Putting on a show: what good is performance art?

Sat, Oct 27, 2012, 01:00

   

But if performance art is all, or even partly, about denying the market, how do performance artists make a living unless they happen to marry a Beatle? The answer is the same as for the vast majority of artists who don’t make a living from their work: they do other things. They teach, they have part-time jobs as care workers, waiters, shop assistants and archivists, and they muddle through on a patchwork of residencies, bursaries, commissions and exhibitions.

Nevertheless the market, in all its guises, is very difficult to escape, and performance also emerges in video, photography and the ephemera of the event. Following the self-imposed destruction of everything he had ever owned in Break Down, Michael Landy steadfastly refused to sell the sacks that contained his shredded life, despite intense pressure to do so. In other cases, however, a video or other documentation can be all that remains of an event, and presents an opportunity to bring it to a wider public.

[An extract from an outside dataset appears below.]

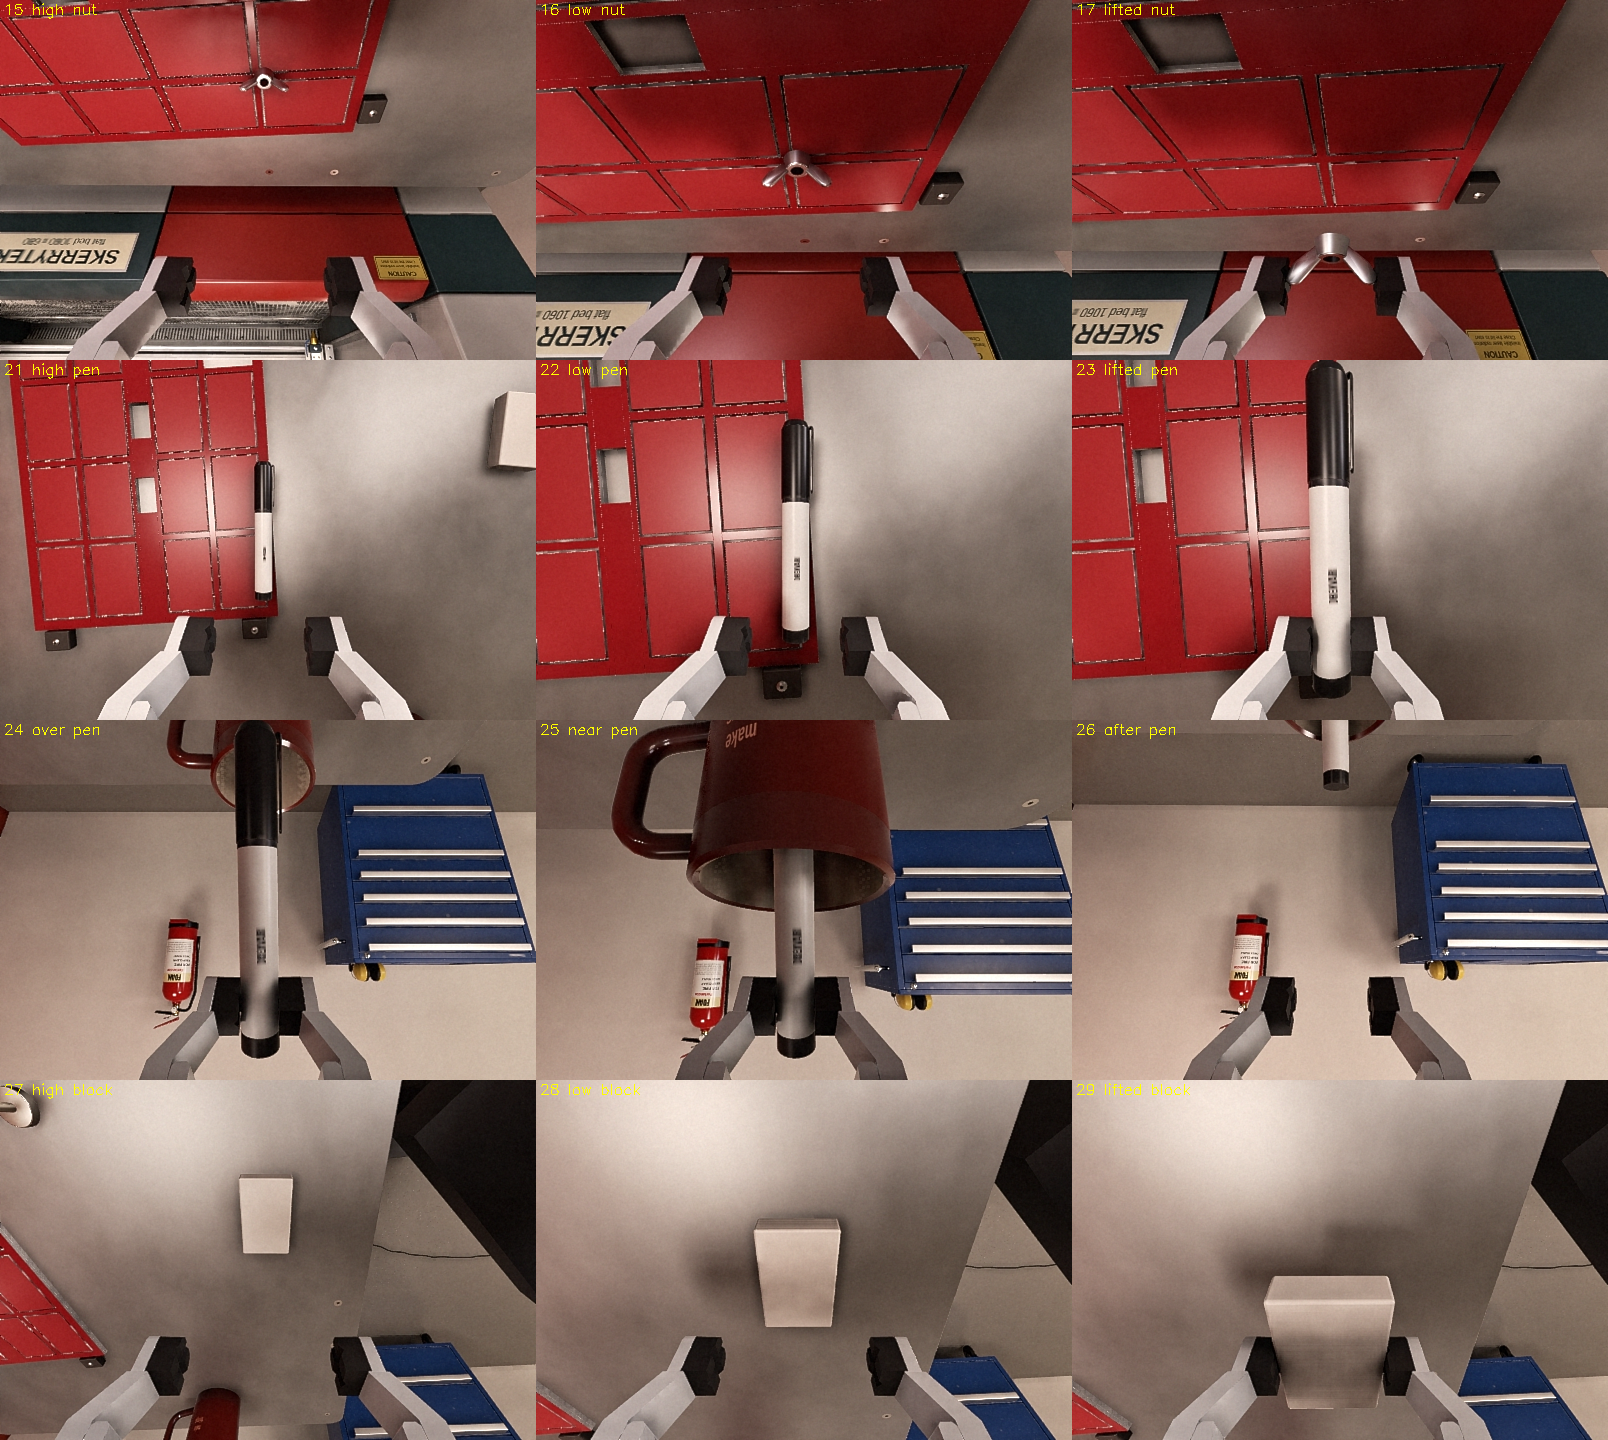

Loop Art Fair, which takes place in Barcelona every May, is dedicated to selling video art, and it is interesting to see the ways in which gallerists package video to create an object to sell. Intriguing anomalies emerge. A film that can be downloaded from the internet, or that costs €30 on a compilation DVD from, for example, talentsvideo.com, could be sold to a museum or collector for €25,000; the higher price gives the purchaser permission to show the work publicly. The collector and the museum are also subscribing to the idea of supporting the artist in making their work by buying it.

All video art is not simply a record of performances, but with both video and performance there is the continuing problem of quality.

Nicholas Penny, the director of the National Gallery in London, says in the current issue of Frieze Masters magazine that “the art form I don’t relate to – I’d put it more strongly actually – is video because it seems to me so often merely to be an incompetent form of film, made with the excuse that it is untainted by the professionalism associated with the entertainment industry. I’m not very impressed by conceptual art nor very often by performance art.”

He’s right, of course. There is a great deal of bad video and bad performance art about, and Niamh Murphy, an organiser of next week’s Dublin Live Art Festival, agrees. One of the problems is that with painting and sculpture, the market plays a large part in deciding what is recognised as art and what isn’t, and has been fundamental to developing a consensus around art for centuries. Subtract that system and you’re left with the network of curators, collectors and museum directors. Take them away too, because a great deal of performance can’t be collected, and you’re left with personal judgment.